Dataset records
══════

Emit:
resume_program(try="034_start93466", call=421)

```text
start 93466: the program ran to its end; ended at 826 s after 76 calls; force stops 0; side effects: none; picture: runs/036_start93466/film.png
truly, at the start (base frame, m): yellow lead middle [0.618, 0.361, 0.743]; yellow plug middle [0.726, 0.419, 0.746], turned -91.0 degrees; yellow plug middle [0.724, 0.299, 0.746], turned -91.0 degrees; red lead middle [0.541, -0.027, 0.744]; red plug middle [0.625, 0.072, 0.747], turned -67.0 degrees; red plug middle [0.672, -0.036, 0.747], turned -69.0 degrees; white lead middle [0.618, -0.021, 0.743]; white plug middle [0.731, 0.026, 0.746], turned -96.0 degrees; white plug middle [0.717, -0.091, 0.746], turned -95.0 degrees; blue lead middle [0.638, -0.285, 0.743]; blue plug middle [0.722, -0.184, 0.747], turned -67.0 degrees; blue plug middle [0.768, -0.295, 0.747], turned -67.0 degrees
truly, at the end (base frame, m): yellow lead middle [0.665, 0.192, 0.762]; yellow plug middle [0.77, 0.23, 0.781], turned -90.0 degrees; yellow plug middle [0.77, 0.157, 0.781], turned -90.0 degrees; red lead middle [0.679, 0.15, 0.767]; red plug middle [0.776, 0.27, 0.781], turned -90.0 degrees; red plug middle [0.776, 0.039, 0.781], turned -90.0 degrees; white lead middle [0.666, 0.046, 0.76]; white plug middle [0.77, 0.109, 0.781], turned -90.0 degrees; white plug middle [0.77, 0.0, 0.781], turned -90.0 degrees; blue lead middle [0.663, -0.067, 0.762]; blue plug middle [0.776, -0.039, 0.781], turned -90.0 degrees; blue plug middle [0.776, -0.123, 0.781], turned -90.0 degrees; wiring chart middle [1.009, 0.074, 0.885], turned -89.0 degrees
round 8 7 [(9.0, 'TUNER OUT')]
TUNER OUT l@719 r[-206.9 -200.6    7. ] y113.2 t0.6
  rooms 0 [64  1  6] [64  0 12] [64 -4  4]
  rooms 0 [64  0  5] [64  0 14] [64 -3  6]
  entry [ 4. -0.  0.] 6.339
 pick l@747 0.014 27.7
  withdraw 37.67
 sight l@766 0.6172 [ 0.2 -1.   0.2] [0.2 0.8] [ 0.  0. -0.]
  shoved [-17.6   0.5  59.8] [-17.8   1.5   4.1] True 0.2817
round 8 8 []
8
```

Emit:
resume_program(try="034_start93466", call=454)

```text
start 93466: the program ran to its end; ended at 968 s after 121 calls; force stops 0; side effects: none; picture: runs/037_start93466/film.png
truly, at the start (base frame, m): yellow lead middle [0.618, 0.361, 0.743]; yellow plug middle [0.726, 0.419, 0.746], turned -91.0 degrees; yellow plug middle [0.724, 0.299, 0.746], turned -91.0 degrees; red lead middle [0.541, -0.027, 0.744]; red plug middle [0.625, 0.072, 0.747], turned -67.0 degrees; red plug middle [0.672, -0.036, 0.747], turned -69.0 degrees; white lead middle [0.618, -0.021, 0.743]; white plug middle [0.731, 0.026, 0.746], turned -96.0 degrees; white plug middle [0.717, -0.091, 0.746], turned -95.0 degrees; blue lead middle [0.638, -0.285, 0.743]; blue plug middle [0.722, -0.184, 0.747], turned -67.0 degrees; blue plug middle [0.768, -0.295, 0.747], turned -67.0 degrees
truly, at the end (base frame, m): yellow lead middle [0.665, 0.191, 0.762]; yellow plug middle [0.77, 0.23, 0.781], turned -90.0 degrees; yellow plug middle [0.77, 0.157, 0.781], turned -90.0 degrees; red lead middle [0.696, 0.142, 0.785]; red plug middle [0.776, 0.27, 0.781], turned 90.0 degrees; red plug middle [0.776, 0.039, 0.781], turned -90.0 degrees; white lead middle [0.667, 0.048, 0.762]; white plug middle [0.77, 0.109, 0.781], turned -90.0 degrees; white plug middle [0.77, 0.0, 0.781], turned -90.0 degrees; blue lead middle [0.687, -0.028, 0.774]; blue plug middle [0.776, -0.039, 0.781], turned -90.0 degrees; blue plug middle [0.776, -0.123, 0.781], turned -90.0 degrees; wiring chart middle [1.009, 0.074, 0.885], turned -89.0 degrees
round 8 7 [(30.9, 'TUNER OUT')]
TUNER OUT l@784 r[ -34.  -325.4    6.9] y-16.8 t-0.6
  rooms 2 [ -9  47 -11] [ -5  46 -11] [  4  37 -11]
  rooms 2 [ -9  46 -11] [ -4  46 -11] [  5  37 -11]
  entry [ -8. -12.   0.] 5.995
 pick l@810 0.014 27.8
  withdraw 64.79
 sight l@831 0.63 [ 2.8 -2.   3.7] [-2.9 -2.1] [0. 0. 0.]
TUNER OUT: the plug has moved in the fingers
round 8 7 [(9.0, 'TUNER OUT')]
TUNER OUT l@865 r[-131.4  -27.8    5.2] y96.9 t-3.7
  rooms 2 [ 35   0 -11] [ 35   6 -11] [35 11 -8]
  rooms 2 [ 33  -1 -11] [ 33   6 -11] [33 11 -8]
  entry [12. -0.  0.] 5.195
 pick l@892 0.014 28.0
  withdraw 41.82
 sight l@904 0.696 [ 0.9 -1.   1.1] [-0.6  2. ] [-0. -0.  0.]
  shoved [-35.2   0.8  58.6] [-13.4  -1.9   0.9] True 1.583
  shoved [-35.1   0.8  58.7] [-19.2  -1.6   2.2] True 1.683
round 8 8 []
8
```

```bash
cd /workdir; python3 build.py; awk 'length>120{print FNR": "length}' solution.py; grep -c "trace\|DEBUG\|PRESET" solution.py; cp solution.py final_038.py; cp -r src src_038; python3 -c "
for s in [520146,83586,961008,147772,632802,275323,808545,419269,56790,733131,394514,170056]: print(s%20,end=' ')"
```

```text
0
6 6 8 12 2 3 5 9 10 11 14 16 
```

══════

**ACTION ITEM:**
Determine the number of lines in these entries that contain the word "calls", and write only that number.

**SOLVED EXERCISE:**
2